A deep cloud of mystery at once enshrouded the Hirota note. Finally Sir John Simon explained the Japanese situation to the House of Commons but did not make public the note. Vaguely he called it "reasonable and clear" and declared the British Foreign Office was "content to leave this particular question where it is." He talked of Japan's "special rights in China recognized by other powers and not shared by them," phraseology which startled the world and made Japanese statesmen grin delightedly. Sir John's handling of the whole business seemed to show that the Occidental powers cannot look to England to take the lead in resisting Japanese encroachments in China. Nor did critics hesitate to charge him with diplomatic double-dealing in his suppression of the Hirota note. The Japanese Government, however, went Sir John one better in crafty disingenuousness. For as long as possible it kept its own people ignorant not only of the contents of the Hirota note but of its very existence. For all the fanatically nationalistic Japanese public knew, Japan's statesmen have not retreated an inch in the face of the world's protests.

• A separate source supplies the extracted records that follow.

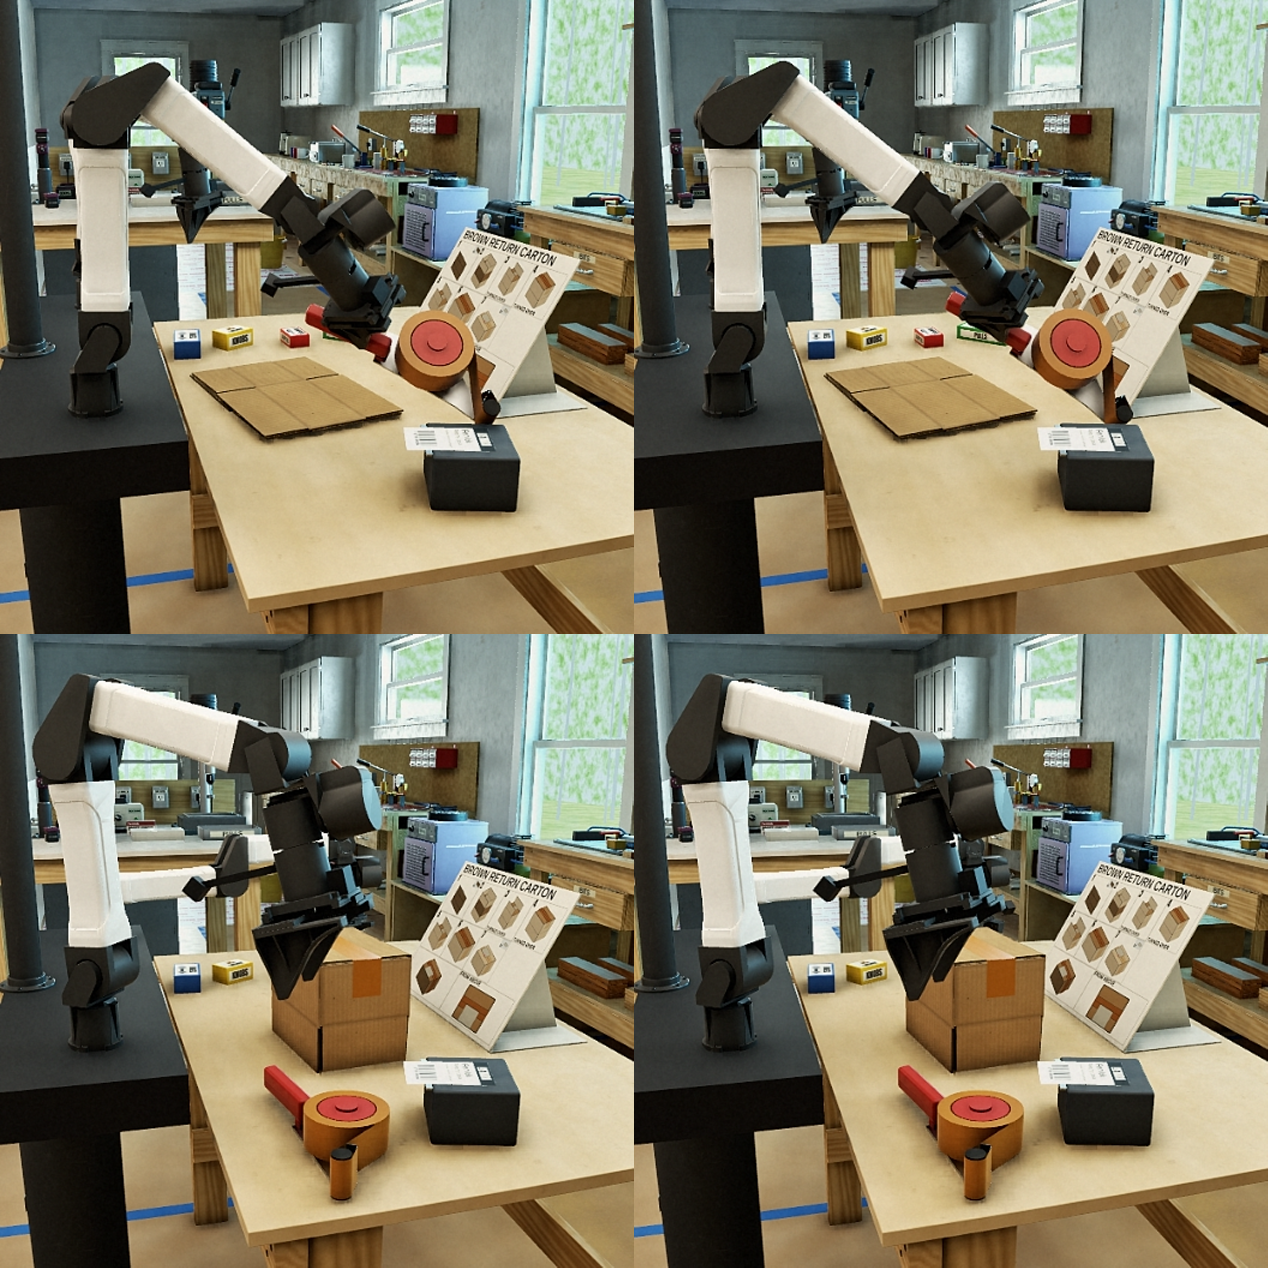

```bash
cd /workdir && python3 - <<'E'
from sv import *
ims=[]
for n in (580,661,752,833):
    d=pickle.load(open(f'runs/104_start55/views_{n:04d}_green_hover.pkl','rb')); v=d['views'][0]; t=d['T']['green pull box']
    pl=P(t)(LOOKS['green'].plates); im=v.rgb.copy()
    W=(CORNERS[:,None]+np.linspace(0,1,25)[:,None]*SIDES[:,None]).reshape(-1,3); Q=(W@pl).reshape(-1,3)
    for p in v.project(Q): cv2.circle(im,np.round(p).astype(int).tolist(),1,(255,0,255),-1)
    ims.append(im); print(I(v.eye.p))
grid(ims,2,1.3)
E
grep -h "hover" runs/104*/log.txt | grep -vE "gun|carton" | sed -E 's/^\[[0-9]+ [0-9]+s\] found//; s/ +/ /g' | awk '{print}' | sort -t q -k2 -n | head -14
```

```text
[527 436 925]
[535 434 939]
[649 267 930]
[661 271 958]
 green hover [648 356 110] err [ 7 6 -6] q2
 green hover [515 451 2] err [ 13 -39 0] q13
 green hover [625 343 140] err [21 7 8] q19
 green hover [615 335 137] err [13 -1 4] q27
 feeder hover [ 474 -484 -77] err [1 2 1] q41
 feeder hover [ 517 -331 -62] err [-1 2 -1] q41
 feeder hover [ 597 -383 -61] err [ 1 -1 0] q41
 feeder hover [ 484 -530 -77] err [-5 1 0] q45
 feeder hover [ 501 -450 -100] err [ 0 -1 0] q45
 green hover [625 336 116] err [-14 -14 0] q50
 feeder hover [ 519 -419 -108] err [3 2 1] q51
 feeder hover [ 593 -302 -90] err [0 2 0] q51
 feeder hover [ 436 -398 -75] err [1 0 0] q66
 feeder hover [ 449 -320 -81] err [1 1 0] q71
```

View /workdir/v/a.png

Actually Japanese diplomacy was running true to form. Japan has no desire to outrage the world. The original Amau statement, from which nothing of importance has been retracted, was intended purely for Chinese and Japanese consumption. Like the original invasion of Manchuria, the statement was delivered at a shrewdly chosen time when the rest of the world was far too engrossed in its own problems to do much about it. Having announced, unofficially and in full force. Japan's "moral protectorate" over China, it was then necessary to calm the great powers with soft words. Then to show China once more that Japan meant business another highly "unofficial" but strongly worded message was necessary.
This business of making chests and punching pillows was left to dynamic Yosuke Matsuoka. He is as unofficial a spokesman as the Foreign Office could desire being no longer even a member of the Diet. But China and the world know that he is always close to the government's ear, that he once served as Vice Minister for Foreign Affairs and that it was Chief Delegate Yosuke Matsuoka who marched the Japanese delegation out of the League of Nations 14 months ago (TIME. March 6, 1933). Last week he wrote:
". . . France could seize the extensive territory of Indo-China and extend her 'sphere of influence' up into the Province of Yunnan in China proper, and no criticism comes from Europe or America, but when Japan objects to French extension of possession to two small sparsely populated islands . . . from which our people have long obtained guano, American and European newspapers . . . state that this is further evidence of our aggressive intentions. . . .
"America may acquire the Philippine Islands, Asiatic territory 6,000 miles away from her shores, but when Japan takes control of Korea, a country smaller in territory than the Philippines and only 100 miles away from her island borders, the action is denounced. . . . But in fact we, being Asiatics, are far more capable of dealing with other Asiatics in their best interests than are Americans or Europeans. For example, in bringing order out of chaos in Korea we killed far fewer people than the Americans killed in suppressing the independence movement in the Philippines. . . ."
As Sir John Simon soothingly assured the House of Commons that Japan had virtually withdrawn her claims in regard to China, Secretary Hull made public the "substance" of a statement he had instructed Ambassador Grew to deliver to the Japanese Foreign Office. Politely but forcefully it warned Japan against trying to establish hegemony in the Far East by stubbing other people's toes. The warning: ". . . No nation can, without the assent of other nations concerned, rightfully endeavor to make conclusive its will in a situation where there are involved the rights, the obligations and the legitimate interests of other sovereign states." When on May Day the Japanese Government finally published the Hirota note in Japan, it pointedly ignored Secretary Hull's declaration.